Huellas dactilares
Ante el clima de inseguridad, Europa puede perder su alma, que situaba las libertades y la democracia en su centro. En el Viejo Continente estamos viviendo una preocupante deriva autoritaria, legitimada en parte desde EE UU y su doctrina de ataques preventivos y política carcelaria. El paso de algunos delitos a crímenes o el endurecimiento de algunas penas y la encarcelación de algunos problemas -la política penal frente a la social-, es un paso en esa dirección. De la lucha contra el terrorismo (aquí y allí) se da el salto a la delincuencia, y de ahí a la inmigración, en un discurso que toca la fibra de la actual inseguridad (ciudadana, identitaria o laboral) de las clases bajas y medias. Con el riesgo, que algunos apuntaban ya hace tiempo, de que, para mucha gente, "extranjero" acabe convirtiéndose en sinónimo de "peligroso". Y frente a este discurso no ha surgido otro realmente alternativo.
La democracia corre riesgos en un nuevo equilibrio entre libertad y seguridad
Una de las divisorias se ha cruzado con los demandantes de asilo. Acaba de estrenarse Eurodac, una base de datos en la UE para cruzar información y detectar cuándo una persona solicita asilo en diversos países a la vez. Es verdad que hay un importante porcentaje de las 400.000 solicitudes de asilo al año en la UE que poco tiene que ver con esta figura. Pero la mayor parte de los que buscan refugio vienen de las zonas más conflictivas del mundo.

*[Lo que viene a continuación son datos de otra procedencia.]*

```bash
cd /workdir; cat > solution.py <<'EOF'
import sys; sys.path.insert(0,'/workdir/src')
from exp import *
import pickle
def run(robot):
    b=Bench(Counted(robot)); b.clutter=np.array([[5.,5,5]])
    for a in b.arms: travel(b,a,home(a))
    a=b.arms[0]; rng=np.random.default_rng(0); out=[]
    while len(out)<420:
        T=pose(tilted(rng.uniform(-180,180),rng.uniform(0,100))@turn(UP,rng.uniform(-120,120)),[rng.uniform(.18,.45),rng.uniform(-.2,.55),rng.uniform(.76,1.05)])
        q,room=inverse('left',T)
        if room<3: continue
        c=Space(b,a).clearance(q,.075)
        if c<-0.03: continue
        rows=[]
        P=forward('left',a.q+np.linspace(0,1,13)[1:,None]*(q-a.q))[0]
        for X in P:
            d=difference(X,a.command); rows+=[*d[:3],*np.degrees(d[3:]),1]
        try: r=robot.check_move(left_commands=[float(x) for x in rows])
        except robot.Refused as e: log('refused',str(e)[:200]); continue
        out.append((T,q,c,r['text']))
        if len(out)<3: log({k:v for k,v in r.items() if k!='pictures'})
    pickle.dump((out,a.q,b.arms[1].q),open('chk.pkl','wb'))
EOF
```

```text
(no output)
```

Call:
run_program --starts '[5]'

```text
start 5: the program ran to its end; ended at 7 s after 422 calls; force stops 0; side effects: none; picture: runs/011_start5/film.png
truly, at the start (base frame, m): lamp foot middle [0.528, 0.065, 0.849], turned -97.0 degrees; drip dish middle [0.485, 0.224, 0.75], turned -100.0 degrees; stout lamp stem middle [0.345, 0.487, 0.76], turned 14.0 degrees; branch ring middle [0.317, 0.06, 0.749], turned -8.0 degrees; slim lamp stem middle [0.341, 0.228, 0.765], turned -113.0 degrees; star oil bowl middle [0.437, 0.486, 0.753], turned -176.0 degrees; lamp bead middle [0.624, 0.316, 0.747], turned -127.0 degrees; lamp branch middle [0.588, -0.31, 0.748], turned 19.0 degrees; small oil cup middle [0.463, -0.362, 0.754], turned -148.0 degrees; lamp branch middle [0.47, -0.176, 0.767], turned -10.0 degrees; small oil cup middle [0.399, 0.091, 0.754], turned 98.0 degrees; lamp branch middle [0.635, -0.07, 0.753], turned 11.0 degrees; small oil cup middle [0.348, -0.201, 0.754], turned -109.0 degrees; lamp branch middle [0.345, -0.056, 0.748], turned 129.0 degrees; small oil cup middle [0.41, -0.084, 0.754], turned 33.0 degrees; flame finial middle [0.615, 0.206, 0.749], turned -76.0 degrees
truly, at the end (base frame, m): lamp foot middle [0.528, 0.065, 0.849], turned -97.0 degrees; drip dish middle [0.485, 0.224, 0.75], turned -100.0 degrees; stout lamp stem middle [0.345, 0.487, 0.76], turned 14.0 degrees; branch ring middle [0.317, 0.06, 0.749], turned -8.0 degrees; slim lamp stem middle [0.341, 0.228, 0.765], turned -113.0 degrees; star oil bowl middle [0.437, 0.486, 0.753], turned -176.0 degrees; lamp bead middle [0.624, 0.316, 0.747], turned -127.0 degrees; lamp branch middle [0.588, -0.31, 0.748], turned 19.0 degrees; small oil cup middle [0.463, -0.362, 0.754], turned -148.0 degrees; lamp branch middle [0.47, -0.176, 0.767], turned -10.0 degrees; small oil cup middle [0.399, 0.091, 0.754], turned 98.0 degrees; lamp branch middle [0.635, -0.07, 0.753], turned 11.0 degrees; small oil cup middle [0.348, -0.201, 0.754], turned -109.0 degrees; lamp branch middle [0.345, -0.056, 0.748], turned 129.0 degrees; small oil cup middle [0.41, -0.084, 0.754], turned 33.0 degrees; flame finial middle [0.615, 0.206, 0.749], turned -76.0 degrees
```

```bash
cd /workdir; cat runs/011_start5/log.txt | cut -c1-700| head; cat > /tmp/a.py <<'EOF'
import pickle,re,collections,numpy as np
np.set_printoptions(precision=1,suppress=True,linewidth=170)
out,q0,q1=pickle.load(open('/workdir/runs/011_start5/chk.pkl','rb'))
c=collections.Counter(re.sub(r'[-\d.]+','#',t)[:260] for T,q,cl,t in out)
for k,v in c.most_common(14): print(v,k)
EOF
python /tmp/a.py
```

Desde hace unos días, a los demandantes de asilo se les toma la huella dactilar y la fotografía, con las connotaciones que tal gesto tiene. Así, evitar abusos puede producir el efecto contrario, dando un tinte criminal a los demandantes de asilo, equiparados en este trato a los inmigrantes ilegales.
Casi a la vez, en aplicación de la legislación antiterrorista post 11-S, EE UU ha ampliado a ciudadanos saudíes y paquistaníes la obligación que tenían los extranjeros temporalmente en suelo estadounidense de otros 17 países con sociedades musulmanas de registrarse ante las Oficina de Inmigración y Naturalización, huellas dactilares incluidas.
En las pasadas semanas, centenares de iraníes fueron detenidos en California cuando se presentaron, algo no visto desde la Segunda Guerra Mundial y los campos de internamiento en Estados Unidos de originarios de Japón.
En Francia, la ley de seguridad interior que propone el ministro Zarkosky es sumamente dura. Pero la oposición no tiene una alternativa clara ante medidas que gozan de un amplio respaldo popular aunque no acaben siendo efectivas. Pasos similares se están dando en España. Puede resultar esclarecedor examinar el milagro de Giuliani en Nueva York, una ciudad que, en su centro, se ha vuelto mucho más segura, no fue sólo obra de la política de tolerancia cero, sino de los medios para aplicarla. Como explica en el periódico The New York Times Bob Herbert, el número de policías uniformados pasó en Nueva York de 26.000 en 1990 a 40.710 en 2001 -aumento por cierto financiado en un principio por una tasa especial, finalista introducida por el alcalde Dinkins antes de ser derrotado-, aunque ahora ha vuelto a bajar a 37.000.
En España el número de policías ha bajado, pero se ha recuperado la vieja idea decimonónica de que gobernar es esencialmente legislar. ¿Y los recursos?
La deriva autoritaria tiene su reflejo en los preocupantes resultados de una encuesta en 46 países del Foro Económico Mundial sobre el grado de confianza de los ciudadanos en sus instituciones. Las que más confianza recaban son (con la excepción, en razón de su experiencia, de América Latina y África) las fuerzas armadas. Seguidas de las ONG, el sistema educativo, las Naciones Unidas, las instituciones religiosas, la policía y otras antes que los Gobiernos.
En cuanto al sentimiento de que estamos gobernados por la voluntad popular, las respuestas positivas son sólo un 29%, y en la UE, un 33%.
Puede, como dice Anthony Giddens, que sea necesario un nuevo equilibrio entre libertades y seguridad. Pero la democracia corre riesgos en el ejercicio. Éstos son malos tiempos para las libertades.
Y para los extranjeros. Y todos acabamos siendo extranjeros en algún momento en algún lugar.